In the wake of the Coronavirus and quarantine situation, many employers fear that the paid time off policy is in jeopardy as fewer employees are requesting paid time off.
Surely, in your professional career, you have come across the acronym PTO, which stands for “Paid time off”. Paid time off is a benefit for those workers who are not bound exclusively to their vacation. It can be taken whenever they prefer.
In the United States, these days are very common, and there is the following list:
● Sick days.
● Paid vacation days.
● Personal days.
● Paid holidays.
Some companies combine those renumbered days off, except for holidays. It is called Paid time off. However, in the United States, there is no such law requiring private companies to provide their workers with paid vacation or sick days off. So how you manage the days off as an employee depends on your company’s policy.
Although many companies offer days off, since it is a benefit that attracts employees’ attention, there is no average number of days to which employees are entitled. On average, during your first year of employment with a company, you will receive at least five paid days off per year. The number of days you have will be made up of vacation days and sick days, so if you get sick for two days and use several paid days off for your recovery, you will have less vacation.
Sometimes your company does not offer a paid time off policy or you have already used up your annual leave. In this case, you also have the option to talk to your HR team and ask them for the days off you need but without pay.
Reason for Reduction
In the wake of the Coronavirus and quarantine situation, many employers fear that the paid time off policy is in jeopardy as fewer employees are requesting paid time off. Because of the pandemic, most workers have been reluctant to use their PTO, seeing no reason to use their days off in a world with limited travel options and a very high risk of infection. Many workers currently work from home. Knowing how difficult it is to balance work and personal time in a home office, they find the idea of using their paid time off at home in a routine very similar to their existing one even less appealing.
Companies are looking for ways to solve this problem, as many cannot afford to pay their workers for unused time off, due to the excessive cost to the company of implementing this option with each employee on an almost simultaneous basis, as days go by and PTO continues to accumulate.
OnTheClock analyzed the days off requested during the first 6 months of the previous year, with May and June being the months with the lowest percentage (15% and 14%, respectively) of requested paid time off.

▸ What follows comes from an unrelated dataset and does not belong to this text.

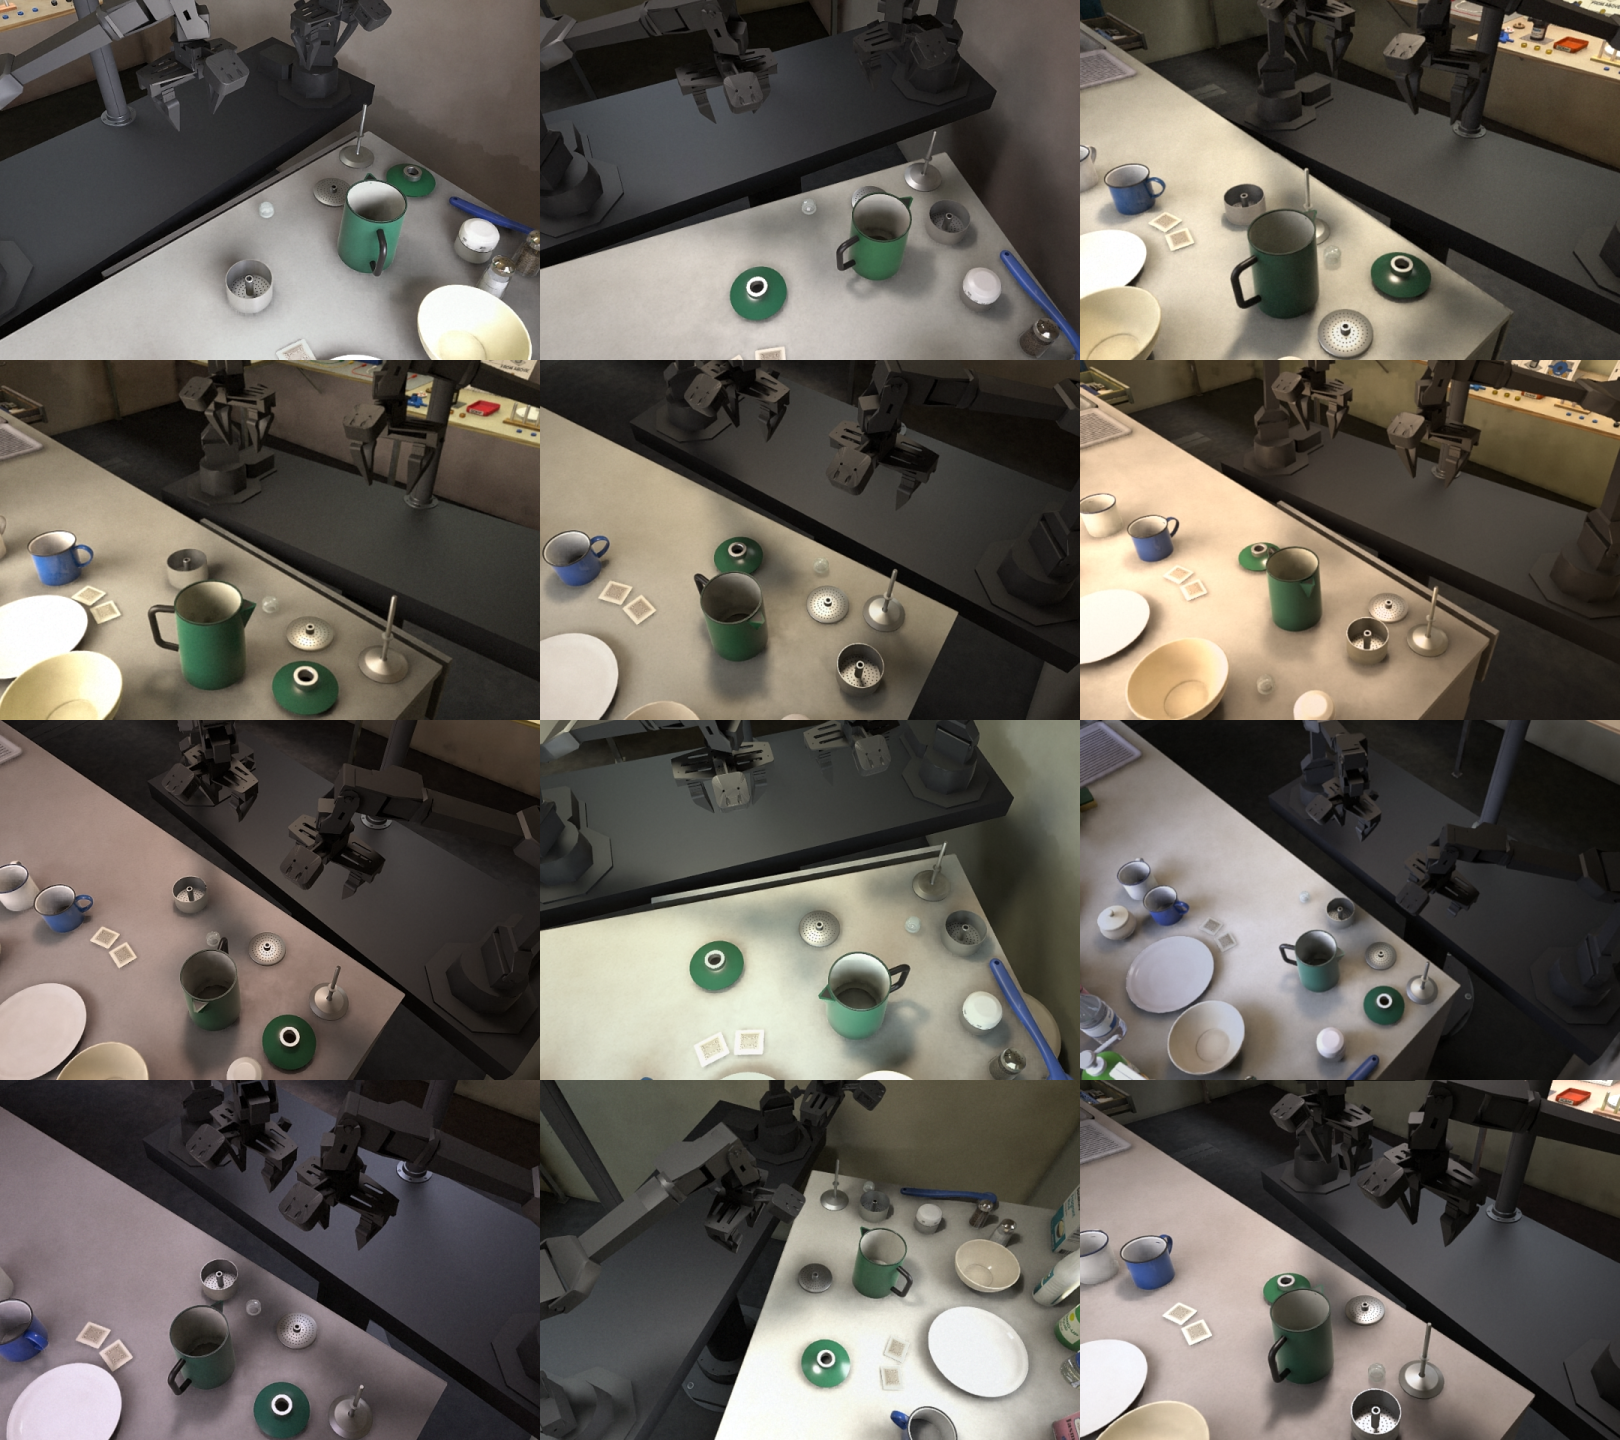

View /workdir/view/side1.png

How to Encourage the Use of PTO?
Although the year has progressed significantly and the pandemic has affected the way people manage their time, the way they work, and, at the same time, the days off they distribute throughout the year, there are still ways to reach a solution.
Let’s remember that since the PTO benefit is not mandatory in all companies, the use of these days is subject to company policy and the laws of each state. For example, in California, companies are not allowed to implement the so-called “use it or lose it”. In this case, if the employee decides to leave the company, the only one harmed would be the employee.
Changes in Paid Time Off Policies
Times of drastic changes, merit drastic measures. Companies can decide to modify their policies whenever they wish. So in these unexpected times, the policies that were applied before, cannot be the same as before if we are not in the same situation. So it is recommended to update the employee handbook as much as possible and make employees aware of the changes in the PTO policy.
Companies should note that despite the change in PTO policy the Families First “Coronavirus Response Act” must be followed if an employee’s time off requirement is for COVID-19. Under this law, paid sick leave must be provided if an employee has the virus or needs the time to care for an infected family member.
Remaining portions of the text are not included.